As in Rope, for there to be any entertainment in the first place there must be a crime, and so the viewers of Jackal root for its protagonist to the very point at which history exerts its factuality and morality impresses its prohibitions. As far as possible for a mainstream blockbuster to accomplish, Jackal encourages its spectators to effectively complete the diabolical raison d'être for the film: to respect without judgment an aesthetic overthrow of the social Real through violence. Even the argument that viewers can identify with — and in the process admire the ingenuity of — Jackal nemesis Deputy Commissioner Claude Lebel (Michael Lonsdale) as much as if not more than the Jackal himself fails when one admits the policeman’s dependence on the assassin for his existence. Indeed, until the climax of the film, Lebel is always one step behind the Jackal, and even when he vanquishes his opponent the viewer is made aware that this was only because the slightest accident — de Gaulle’s bow at the precise moment the Jackal pulls the trigger — led to Lebel’s victory.

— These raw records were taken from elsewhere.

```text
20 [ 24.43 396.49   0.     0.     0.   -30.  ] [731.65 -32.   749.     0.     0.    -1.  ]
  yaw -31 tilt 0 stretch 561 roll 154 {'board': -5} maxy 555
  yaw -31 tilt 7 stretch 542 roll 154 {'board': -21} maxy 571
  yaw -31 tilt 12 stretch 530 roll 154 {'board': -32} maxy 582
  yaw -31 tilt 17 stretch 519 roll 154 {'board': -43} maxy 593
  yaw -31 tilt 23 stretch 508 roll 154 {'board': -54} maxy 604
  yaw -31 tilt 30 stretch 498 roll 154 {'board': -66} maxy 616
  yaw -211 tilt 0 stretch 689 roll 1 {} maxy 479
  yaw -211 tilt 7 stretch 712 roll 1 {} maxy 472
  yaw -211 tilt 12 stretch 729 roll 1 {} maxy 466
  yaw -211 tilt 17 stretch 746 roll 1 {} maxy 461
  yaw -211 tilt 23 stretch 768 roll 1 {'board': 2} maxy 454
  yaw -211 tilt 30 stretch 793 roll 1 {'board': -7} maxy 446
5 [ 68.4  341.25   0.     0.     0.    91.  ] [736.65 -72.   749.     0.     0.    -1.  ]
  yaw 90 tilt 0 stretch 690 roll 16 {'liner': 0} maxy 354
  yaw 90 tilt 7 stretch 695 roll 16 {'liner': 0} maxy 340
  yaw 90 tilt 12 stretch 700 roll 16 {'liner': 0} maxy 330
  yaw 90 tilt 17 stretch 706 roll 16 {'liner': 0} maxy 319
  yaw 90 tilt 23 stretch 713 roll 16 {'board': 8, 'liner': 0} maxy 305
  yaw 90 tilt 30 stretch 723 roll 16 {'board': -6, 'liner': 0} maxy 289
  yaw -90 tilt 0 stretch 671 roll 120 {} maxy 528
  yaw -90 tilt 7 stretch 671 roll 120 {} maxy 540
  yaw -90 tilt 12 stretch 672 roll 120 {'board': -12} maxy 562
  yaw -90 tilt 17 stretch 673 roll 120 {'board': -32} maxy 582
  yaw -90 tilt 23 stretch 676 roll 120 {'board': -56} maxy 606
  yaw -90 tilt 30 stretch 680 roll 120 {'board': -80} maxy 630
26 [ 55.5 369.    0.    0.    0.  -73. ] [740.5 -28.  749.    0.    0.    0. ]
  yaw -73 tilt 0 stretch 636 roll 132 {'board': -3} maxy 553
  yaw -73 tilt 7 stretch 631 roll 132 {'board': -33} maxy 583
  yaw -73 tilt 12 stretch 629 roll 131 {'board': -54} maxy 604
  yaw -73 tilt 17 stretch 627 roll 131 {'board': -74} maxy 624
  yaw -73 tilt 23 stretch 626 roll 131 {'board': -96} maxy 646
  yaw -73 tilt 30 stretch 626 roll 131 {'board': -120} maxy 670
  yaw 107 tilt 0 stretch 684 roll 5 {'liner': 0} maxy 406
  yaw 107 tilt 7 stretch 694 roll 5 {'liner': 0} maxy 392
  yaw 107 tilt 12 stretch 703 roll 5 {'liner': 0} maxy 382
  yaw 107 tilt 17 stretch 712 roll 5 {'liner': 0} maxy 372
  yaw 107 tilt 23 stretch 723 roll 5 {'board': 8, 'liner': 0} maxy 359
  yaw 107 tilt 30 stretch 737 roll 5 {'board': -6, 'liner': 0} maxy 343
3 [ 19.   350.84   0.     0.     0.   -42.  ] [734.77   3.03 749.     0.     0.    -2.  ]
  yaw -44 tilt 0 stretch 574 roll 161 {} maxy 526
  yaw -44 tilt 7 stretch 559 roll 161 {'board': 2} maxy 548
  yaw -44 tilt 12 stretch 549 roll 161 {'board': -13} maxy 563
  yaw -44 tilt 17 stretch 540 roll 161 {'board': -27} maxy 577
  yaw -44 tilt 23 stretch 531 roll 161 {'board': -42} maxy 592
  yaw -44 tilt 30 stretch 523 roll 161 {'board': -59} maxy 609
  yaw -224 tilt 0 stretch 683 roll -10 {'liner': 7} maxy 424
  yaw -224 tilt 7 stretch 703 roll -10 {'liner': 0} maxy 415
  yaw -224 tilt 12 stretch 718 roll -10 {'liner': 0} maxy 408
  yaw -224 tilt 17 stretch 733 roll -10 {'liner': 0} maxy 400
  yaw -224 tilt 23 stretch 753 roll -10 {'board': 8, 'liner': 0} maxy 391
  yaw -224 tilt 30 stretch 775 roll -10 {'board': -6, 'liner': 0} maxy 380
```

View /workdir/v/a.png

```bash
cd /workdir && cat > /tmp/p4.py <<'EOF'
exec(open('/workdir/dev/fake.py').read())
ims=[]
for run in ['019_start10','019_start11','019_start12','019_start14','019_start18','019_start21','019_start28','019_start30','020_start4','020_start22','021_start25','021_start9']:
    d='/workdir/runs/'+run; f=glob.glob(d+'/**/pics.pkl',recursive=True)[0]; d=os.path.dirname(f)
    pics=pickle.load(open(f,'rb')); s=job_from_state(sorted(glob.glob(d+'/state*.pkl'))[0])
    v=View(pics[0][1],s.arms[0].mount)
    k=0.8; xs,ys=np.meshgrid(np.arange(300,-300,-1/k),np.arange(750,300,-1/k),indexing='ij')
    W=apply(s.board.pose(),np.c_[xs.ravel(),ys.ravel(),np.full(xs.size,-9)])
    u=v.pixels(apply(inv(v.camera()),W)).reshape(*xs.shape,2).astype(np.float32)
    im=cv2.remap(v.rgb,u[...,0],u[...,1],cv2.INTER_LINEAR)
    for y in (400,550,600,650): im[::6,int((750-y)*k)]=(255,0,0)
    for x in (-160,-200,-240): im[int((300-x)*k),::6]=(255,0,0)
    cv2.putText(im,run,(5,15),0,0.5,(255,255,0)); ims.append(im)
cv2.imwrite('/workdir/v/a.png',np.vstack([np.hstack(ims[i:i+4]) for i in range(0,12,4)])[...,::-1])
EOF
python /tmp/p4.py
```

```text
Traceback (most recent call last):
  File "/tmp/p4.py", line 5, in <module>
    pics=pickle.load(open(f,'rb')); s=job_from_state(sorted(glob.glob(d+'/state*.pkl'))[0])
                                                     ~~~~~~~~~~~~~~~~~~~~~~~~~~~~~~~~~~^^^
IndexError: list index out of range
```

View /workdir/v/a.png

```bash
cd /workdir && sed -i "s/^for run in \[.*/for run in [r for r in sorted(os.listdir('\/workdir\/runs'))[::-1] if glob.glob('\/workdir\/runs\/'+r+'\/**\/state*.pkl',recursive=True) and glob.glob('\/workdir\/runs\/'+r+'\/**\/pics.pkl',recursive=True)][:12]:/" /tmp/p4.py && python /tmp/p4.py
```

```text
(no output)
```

So even though he both fails to assassinate de Gaulle and is soon thereafter killed, the Jackal and his artistic process nonetheless emerge triumphant — not in the realm of ideology, but in the refusal to submit to the mechanisms and technologies of identification that catalog and quantify the individual, transforming him from subject to object. Viewers might very well arrive at admiring the Jackal as the ultimate underground artist, as one of the few members of society who seeks to directly affect the Real and to elude official processing by what Louis Althusser deemed the Ideological State Apparatus. By living within yet slipping through various systems of control, the assassin-aesthete resists the modern surveillance state as well as society’s insistence that one identify oneself as an individual — and that the artist create art — solely on society’s terms. In the end, The Day of the Jackal troubles our certainty, not only of the belief that the artist is as important as or is more important than her art, but also of that the belief that maintaining one’s identificatory status holds more value than an anonymous and impersonal creativity in the service of violent insurrection.